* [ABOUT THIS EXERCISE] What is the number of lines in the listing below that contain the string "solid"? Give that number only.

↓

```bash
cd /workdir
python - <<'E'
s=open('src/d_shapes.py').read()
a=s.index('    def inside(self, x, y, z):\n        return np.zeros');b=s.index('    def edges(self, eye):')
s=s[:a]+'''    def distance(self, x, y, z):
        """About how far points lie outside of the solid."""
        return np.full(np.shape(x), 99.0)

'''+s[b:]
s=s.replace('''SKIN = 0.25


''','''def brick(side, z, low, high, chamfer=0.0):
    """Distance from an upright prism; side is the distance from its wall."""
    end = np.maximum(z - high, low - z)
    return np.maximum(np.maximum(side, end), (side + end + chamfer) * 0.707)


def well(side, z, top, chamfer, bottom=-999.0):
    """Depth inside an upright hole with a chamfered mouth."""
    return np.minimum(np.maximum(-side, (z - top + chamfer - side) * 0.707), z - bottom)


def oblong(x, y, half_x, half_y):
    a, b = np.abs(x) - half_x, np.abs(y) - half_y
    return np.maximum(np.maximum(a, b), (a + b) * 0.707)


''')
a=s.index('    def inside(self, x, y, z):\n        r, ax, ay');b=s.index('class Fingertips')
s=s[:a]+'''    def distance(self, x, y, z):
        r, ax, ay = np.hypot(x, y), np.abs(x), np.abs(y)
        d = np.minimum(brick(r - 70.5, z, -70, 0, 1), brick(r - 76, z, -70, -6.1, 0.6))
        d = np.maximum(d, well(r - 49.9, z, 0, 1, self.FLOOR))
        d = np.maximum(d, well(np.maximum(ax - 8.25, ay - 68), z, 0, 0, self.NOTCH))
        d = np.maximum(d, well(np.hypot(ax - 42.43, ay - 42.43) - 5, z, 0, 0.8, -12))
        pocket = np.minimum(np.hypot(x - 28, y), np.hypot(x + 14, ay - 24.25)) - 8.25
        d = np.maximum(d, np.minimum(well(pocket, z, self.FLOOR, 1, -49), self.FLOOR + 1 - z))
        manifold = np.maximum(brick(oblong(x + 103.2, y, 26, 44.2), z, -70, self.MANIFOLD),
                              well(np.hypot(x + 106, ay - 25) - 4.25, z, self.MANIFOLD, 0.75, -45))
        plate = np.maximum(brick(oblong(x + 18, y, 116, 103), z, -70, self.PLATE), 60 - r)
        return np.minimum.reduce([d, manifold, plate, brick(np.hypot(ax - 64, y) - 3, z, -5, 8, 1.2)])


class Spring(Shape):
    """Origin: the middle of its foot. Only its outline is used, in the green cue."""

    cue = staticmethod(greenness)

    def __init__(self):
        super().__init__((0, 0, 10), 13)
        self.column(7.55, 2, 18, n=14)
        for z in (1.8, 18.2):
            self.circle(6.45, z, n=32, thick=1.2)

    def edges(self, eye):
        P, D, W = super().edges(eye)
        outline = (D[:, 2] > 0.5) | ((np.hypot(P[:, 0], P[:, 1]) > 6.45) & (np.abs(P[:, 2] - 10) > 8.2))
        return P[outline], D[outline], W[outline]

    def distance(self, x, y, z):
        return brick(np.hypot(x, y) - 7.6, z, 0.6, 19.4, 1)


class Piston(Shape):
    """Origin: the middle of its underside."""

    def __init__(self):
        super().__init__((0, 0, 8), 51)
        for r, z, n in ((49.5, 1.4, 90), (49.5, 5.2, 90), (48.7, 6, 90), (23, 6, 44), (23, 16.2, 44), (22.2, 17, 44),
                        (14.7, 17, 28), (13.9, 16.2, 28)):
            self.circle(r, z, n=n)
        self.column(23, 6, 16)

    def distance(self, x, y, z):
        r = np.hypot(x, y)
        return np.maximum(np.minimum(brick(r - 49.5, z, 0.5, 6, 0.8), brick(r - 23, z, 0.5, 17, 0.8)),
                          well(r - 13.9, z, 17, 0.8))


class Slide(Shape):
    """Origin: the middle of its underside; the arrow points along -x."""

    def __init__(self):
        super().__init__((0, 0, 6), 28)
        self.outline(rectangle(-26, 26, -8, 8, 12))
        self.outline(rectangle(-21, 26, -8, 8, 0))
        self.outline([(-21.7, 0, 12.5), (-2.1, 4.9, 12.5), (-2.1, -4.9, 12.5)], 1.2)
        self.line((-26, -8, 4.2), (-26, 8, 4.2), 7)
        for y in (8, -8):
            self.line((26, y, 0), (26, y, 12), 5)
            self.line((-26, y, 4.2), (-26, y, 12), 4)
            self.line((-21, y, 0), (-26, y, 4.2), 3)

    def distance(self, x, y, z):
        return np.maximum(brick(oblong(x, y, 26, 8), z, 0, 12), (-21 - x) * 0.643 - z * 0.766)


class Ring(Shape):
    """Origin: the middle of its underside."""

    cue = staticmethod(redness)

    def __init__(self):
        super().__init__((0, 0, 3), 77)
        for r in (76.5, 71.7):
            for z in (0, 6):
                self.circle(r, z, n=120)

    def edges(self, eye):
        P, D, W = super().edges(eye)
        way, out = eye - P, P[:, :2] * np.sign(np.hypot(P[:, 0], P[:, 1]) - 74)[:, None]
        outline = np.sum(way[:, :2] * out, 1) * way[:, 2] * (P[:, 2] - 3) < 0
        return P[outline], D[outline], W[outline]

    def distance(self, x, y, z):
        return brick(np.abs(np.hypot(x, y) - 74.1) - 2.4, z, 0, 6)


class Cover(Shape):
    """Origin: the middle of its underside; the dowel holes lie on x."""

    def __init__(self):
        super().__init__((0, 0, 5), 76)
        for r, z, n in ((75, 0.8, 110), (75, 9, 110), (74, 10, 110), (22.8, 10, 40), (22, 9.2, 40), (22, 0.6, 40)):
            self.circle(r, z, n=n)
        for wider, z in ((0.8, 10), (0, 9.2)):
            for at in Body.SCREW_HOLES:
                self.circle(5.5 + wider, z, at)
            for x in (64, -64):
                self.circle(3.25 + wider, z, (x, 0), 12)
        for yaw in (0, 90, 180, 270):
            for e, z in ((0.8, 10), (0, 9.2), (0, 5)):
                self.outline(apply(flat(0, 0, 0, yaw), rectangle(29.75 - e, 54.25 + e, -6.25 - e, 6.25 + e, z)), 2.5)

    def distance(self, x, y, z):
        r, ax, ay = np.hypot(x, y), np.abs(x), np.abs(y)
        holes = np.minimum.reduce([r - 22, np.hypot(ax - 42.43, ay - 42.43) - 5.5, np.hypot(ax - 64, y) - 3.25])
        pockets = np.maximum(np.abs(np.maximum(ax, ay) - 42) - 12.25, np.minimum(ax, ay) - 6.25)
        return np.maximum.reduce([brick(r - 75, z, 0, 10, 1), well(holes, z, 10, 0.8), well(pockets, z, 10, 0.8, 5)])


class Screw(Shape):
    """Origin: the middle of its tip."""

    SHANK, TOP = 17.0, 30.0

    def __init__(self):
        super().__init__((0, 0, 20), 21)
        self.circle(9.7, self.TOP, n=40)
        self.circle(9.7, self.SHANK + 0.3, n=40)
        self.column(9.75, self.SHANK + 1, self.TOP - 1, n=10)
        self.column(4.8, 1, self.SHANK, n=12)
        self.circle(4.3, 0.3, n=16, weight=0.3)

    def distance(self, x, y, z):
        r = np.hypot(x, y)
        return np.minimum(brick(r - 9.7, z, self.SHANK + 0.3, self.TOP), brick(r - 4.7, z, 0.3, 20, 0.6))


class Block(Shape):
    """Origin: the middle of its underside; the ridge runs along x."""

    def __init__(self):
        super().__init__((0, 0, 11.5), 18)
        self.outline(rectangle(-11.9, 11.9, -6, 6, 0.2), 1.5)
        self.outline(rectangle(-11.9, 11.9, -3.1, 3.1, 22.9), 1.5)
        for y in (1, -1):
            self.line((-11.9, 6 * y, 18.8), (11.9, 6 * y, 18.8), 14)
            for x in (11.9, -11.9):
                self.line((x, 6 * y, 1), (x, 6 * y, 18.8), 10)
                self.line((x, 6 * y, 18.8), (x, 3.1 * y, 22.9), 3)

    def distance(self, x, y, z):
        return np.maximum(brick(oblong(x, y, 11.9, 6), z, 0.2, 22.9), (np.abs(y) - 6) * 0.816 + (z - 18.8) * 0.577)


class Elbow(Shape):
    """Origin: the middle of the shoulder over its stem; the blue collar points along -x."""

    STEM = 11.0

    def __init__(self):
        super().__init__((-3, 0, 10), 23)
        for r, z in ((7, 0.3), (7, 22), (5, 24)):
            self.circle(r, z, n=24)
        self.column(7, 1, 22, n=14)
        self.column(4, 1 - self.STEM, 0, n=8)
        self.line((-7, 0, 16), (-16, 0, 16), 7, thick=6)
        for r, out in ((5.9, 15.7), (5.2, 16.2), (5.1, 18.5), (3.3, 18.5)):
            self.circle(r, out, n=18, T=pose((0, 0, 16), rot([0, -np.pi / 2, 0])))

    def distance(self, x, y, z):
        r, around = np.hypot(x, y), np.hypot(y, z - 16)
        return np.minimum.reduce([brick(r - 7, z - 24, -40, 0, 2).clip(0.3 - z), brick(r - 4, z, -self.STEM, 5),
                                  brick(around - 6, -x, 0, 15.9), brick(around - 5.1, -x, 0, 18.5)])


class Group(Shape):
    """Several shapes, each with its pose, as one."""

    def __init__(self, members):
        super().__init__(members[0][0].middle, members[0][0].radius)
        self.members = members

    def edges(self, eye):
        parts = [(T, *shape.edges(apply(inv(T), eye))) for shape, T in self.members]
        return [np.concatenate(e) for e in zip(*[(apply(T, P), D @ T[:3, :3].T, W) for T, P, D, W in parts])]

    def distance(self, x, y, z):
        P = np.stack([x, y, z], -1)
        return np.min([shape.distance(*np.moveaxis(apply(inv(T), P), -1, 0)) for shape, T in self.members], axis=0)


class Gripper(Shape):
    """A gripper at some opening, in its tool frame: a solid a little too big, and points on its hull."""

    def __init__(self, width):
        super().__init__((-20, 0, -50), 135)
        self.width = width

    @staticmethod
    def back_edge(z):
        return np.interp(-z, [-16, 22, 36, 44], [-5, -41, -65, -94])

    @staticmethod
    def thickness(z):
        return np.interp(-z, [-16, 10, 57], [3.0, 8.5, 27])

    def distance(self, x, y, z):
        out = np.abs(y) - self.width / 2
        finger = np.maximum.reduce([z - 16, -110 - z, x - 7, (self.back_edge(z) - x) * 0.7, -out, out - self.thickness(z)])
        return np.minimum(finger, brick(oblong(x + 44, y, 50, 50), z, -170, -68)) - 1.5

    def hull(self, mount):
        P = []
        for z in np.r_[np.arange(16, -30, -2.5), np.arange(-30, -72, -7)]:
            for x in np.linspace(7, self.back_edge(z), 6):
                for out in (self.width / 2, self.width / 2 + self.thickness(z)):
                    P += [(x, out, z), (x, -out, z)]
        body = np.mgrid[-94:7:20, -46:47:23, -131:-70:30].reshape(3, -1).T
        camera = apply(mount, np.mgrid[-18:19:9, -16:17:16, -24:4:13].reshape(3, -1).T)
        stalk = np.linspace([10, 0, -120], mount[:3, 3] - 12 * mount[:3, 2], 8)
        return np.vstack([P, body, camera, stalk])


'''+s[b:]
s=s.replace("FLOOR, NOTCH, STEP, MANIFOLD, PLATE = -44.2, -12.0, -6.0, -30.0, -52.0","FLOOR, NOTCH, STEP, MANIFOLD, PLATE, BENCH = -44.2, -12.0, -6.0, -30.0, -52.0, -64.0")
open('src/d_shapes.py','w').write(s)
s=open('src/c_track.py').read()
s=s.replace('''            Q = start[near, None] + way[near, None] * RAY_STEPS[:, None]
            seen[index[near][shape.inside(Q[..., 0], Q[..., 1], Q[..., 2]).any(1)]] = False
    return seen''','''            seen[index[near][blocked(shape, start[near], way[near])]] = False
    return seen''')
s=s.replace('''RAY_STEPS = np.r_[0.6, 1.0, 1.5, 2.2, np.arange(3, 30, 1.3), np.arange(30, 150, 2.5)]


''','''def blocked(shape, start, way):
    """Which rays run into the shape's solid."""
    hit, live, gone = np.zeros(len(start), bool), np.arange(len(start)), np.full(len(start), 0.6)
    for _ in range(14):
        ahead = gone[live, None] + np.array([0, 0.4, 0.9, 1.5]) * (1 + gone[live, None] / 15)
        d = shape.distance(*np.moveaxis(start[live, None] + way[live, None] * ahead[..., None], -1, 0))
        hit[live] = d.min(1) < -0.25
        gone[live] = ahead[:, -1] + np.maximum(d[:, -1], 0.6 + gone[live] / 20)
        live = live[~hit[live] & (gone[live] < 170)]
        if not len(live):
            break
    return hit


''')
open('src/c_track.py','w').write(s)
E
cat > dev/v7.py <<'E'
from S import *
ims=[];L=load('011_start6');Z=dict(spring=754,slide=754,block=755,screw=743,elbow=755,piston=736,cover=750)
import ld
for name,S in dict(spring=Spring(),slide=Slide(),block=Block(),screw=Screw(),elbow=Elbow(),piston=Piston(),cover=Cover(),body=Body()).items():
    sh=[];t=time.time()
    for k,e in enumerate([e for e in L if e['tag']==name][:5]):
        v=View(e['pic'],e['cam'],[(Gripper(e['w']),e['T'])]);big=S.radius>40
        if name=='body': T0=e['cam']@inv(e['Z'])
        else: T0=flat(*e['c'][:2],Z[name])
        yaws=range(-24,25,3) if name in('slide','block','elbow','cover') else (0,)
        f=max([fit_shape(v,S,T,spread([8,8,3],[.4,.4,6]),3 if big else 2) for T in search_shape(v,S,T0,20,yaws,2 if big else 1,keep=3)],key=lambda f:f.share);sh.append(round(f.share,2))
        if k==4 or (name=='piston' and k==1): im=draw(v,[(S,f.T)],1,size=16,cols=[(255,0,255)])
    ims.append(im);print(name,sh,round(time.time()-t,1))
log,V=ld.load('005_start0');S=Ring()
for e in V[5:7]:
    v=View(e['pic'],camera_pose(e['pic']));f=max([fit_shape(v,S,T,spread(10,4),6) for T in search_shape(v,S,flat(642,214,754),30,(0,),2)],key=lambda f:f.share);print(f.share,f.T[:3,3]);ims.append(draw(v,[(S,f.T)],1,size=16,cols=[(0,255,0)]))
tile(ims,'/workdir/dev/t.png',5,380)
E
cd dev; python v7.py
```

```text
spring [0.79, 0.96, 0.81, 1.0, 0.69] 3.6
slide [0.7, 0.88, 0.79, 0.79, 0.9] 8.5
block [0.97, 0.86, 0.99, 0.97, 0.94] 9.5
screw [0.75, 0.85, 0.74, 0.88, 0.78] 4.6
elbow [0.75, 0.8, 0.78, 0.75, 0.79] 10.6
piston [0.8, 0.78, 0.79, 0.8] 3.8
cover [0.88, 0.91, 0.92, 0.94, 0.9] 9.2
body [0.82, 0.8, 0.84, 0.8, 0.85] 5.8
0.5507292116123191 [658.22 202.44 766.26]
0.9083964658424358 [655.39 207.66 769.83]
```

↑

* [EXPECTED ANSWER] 3